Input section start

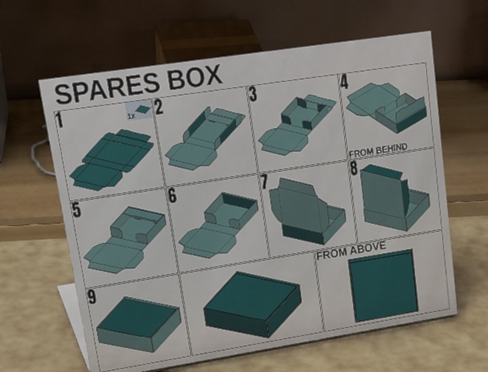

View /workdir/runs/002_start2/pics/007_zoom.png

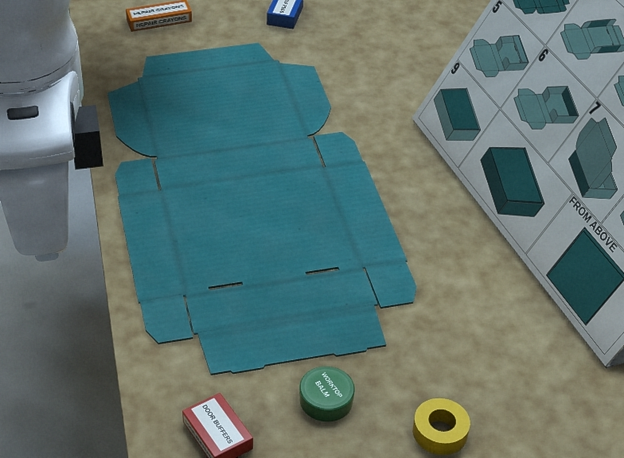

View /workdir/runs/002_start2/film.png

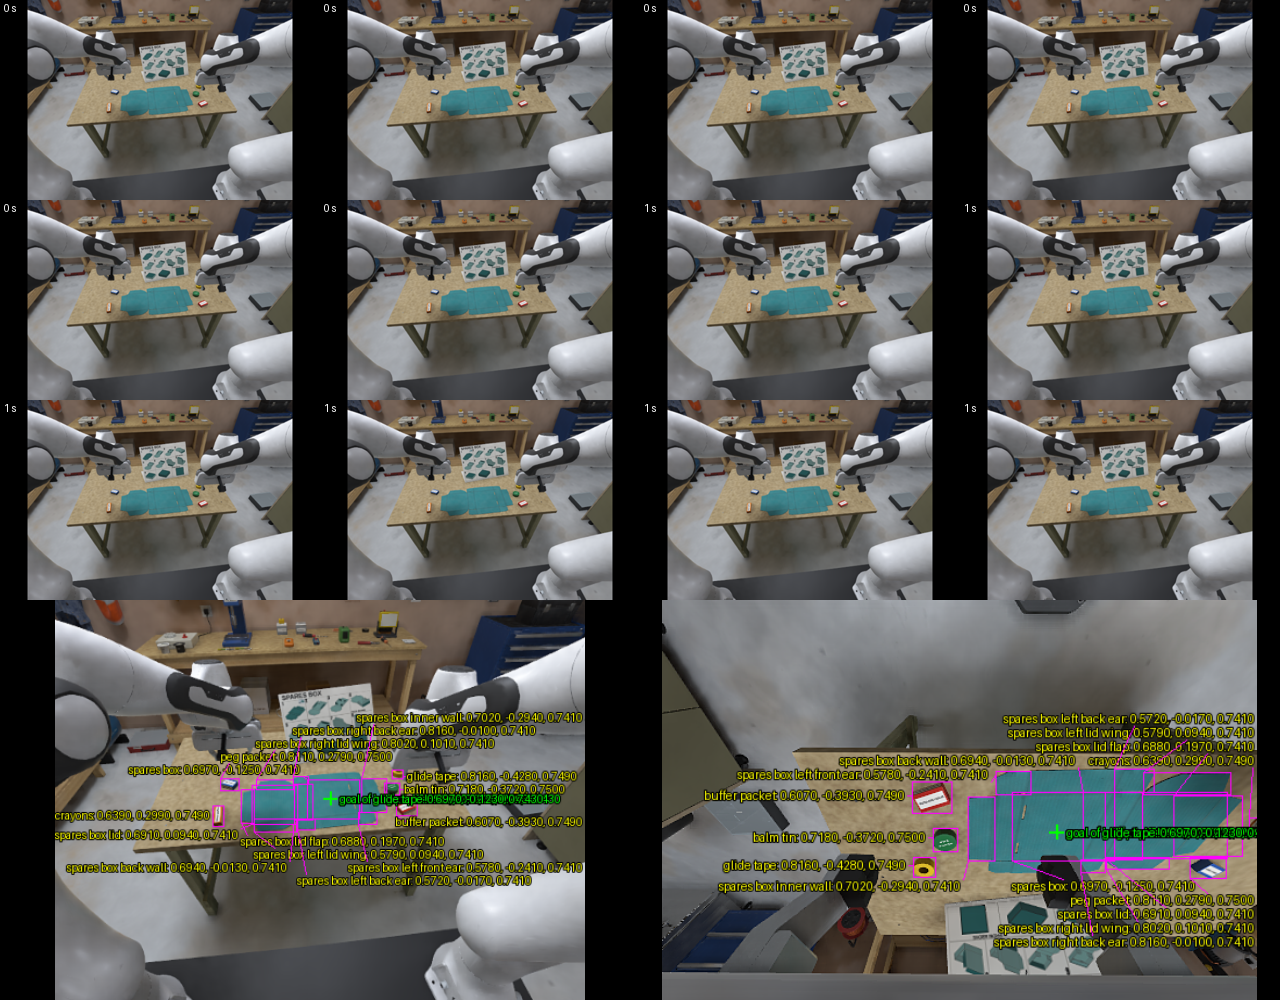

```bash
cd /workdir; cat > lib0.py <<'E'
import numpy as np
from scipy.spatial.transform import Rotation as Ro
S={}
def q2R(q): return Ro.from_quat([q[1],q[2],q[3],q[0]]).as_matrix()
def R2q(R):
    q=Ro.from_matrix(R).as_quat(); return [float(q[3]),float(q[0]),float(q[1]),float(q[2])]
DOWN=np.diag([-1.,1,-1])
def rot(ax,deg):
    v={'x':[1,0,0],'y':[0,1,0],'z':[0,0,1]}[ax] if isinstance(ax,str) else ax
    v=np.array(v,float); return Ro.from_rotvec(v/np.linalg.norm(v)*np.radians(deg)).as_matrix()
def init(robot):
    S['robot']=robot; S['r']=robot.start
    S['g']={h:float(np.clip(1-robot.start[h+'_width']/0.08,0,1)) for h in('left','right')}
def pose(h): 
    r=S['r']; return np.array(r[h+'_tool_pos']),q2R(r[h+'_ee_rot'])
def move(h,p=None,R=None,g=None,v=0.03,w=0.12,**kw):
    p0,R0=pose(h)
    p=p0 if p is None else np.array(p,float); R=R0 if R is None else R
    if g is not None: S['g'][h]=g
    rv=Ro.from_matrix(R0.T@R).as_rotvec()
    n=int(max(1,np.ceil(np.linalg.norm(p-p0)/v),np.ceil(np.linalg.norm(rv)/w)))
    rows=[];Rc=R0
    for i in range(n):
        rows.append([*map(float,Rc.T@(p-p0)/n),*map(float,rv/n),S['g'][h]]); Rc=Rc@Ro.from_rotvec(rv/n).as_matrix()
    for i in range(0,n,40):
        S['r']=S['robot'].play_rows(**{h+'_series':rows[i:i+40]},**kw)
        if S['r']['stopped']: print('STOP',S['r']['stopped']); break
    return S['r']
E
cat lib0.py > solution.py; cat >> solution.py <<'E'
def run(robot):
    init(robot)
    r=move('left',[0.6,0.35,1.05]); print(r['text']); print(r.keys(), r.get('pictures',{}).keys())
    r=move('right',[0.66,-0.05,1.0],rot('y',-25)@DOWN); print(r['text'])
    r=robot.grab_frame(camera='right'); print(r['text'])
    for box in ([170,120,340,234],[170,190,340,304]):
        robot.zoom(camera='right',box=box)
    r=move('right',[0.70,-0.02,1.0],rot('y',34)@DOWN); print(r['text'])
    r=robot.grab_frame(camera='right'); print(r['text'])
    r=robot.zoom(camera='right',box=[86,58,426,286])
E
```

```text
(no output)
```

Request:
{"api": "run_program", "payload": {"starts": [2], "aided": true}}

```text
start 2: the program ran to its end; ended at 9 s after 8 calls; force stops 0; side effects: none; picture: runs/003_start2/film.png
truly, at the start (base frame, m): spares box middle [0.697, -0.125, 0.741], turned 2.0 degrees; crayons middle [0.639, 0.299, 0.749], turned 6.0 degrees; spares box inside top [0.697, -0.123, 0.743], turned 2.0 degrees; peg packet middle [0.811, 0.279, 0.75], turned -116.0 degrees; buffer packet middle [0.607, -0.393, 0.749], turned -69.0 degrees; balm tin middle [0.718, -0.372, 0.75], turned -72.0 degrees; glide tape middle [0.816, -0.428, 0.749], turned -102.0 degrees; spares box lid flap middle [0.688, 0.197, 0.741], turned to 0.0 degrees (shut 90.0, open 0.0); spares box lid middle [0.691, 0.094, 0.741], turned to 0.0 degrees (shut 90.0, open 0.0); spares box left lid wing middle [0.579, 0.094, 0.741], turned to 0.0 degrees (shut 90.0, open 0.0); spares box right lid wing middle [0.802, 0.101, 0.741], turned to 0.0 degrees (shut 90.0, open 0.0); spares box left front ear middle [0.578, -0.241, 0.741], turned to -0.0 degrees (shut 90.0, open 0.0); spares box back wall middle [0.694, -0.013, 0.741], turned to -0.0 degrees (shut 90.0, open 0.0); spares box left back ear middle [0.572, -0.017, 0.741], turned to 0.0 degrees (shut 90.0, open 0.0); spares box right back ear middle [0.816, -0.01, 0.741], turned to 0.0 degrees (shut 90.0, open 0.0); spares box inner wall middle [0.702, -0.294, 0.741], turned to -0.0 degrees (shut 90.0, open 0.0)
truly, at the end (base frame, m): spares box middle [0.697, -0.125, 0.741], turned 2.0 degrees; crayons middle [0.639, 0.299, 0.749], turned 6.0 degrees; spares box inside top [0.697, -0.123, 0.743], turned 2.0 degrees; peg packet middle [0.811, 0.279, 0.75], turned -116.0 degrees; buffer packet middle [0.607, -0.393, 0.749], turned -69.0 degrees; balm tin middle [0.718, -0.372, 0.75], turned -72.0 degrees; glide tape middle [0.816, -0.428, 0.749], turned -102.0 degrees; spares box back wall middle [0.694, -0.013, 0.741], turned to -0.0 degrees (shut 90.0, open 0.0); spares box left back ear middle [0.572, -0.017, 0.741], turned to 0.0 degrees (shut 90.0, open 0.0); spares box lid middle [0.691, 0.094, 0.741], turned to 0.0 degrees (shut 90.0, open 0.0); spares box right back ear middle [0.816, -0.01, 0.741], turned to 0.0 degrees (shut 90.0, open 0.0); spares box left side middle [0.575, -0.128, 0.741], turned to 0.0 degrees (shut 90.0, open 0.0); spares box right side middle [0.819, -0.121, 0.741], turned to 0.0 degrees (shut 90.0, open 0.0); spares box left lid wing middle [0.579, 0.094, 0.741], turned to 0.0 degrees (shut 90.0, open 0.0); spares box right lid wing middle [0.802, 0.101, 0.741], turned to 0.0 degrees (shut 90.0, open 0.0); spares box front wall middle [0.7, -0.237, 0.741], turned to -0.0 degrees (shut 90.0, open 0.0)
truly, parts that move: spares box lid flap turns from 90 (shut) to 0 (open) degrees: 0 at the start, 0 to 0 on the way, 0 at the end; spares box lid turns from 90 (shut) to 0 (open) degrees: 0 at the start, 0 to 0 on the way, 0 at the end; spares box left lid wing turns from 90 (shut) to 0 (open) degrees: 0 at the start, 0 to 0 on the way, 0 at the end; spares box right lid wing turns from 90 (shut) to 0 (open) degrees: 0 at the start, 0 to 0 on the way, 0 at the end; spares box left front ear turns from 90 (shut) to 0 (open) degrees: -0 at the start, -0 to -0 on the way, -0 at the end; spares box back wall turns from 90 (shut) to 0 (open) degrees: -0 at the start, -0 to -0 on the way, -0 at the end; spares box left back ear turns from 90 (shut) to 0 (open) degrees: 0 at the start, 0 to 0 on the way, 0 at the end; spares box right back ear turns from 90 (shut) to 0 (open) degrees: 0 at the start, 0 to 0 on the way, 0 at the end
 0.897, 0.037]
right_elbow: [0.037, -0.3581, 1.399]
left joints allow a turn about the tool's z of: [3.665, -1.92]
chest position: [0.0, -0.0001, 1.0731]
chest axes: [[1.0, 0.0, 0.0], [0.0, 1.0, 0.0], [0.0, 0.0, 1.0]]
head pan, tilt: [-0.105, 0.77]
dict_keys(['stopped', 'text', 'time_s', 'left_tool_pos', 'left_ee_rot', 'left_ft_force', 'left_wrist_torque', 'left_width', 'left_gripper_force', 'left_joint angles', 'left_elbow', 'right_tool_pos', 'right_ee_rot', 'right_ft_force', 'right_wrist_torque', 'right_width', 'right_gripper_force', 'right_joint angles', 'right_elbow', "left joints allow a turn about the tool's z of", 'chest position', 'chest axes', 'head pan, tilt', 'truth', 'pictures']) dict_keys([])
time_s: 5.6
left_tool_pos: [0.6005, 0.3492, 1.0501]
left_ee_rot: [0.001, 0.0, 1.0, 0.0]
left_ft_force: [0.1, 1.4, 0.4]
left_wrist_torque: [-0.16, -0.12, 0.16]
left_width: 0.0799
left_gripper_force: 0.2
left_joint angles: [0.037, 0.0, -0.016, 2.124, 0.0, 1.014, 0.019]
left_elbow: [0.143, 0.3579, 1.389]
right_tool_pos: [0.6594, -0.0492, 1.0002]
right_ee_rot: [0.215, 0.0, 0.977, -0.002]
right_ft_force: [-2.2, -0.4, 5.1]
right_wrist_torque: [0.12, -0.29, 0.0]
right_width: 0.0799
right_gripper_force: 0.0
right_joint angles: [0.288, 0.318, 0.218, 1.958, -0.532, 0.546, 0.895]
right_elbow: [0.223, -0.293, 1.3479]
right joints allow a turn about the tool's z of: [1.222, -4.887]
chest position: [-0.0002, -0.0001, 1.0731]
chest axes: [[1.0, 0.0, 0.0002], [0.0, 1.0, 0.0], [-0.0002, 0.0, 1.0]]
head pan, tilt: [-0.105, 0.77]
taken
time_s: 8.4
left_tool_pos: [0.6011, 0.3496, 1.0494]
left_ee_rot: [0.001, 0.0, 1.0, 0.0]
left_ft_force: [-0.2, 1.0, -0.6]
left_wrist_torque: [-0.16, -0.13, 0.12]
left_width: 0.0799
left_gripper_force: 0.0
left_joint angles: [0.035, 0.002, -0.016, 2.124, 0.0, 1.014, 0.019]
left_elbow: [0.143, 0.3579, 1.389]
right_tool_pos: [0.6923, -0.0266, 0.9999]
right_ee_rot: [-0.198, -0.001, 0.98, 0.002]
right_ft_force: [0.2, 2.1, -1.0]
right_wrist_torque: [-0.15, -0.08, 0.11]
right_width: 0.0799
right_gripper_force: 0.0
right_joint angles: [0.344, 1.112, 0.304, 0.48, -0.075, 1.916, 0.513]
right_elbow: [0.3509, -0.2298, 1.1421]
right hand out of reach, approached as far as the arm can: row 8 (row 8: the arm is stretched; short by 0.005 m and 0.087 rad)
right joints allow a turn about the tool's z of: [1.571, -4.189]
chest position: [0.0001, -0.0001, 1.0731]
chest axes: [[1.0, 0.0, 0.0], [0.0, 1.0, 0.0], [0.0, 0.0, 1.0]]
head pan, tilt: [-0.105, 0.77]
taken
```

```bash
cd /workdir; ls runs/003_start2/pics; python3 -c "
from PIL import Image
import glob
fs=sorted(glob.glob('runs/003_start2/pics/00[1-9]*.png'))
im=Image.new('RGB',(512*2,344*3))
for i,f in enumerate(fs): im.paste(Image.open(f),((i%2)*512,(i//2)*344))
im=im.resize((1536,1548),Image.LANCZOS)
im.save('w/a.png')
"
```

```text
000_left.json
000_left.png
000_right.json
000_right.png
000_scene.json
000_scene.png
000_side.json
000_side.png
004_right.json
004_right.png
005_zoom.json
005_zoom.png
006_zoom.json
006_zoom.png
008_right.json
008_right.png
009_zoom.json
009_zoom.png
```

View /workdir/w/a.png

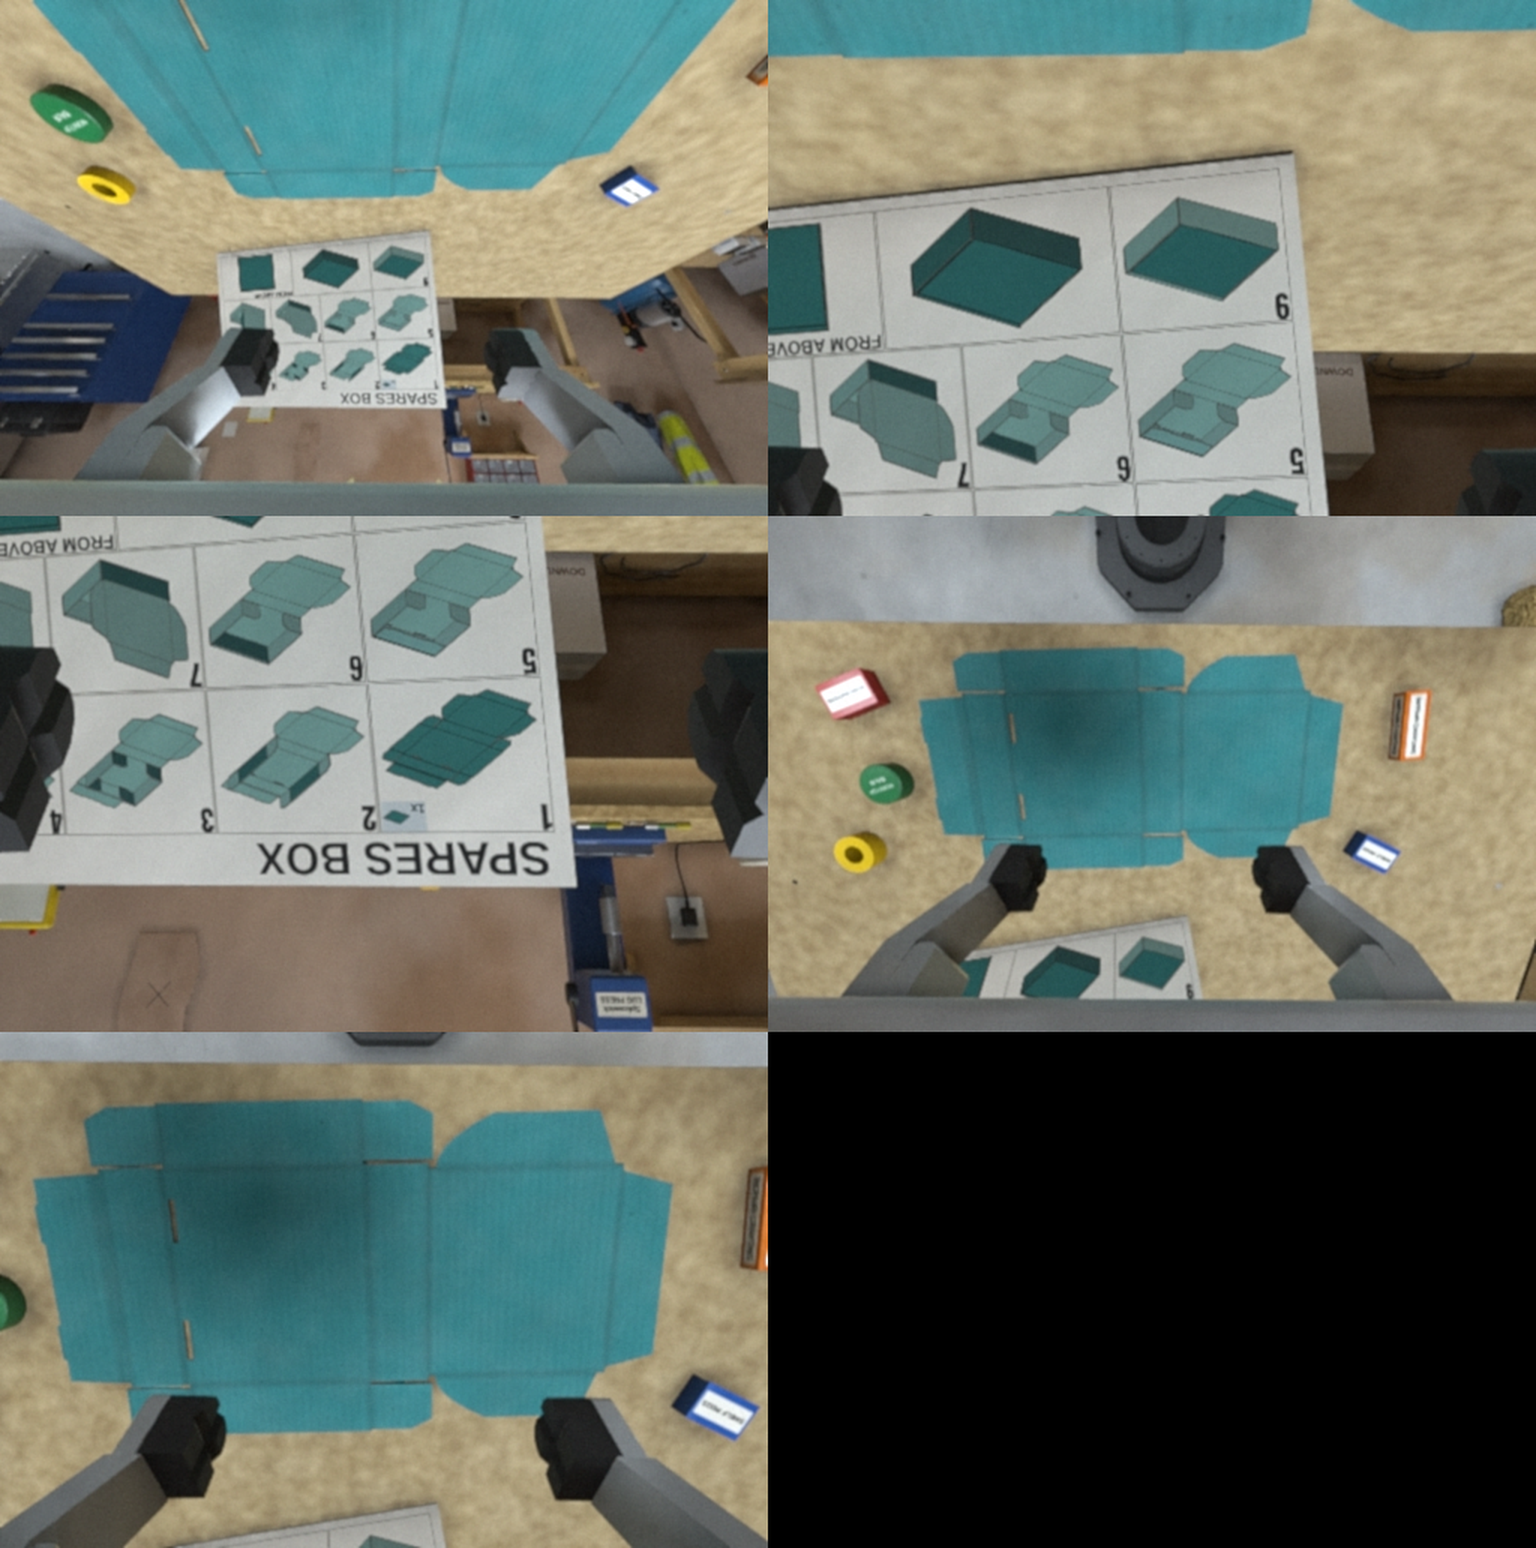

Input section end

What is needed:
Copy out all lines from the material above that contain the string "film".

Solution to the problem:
View /workdir/runs/002_start2/film.png
start 2: the program ran to its end; ended at 9 s after 8 calls; force stops 0; side effects: none; picture: runs/003_start2/film.png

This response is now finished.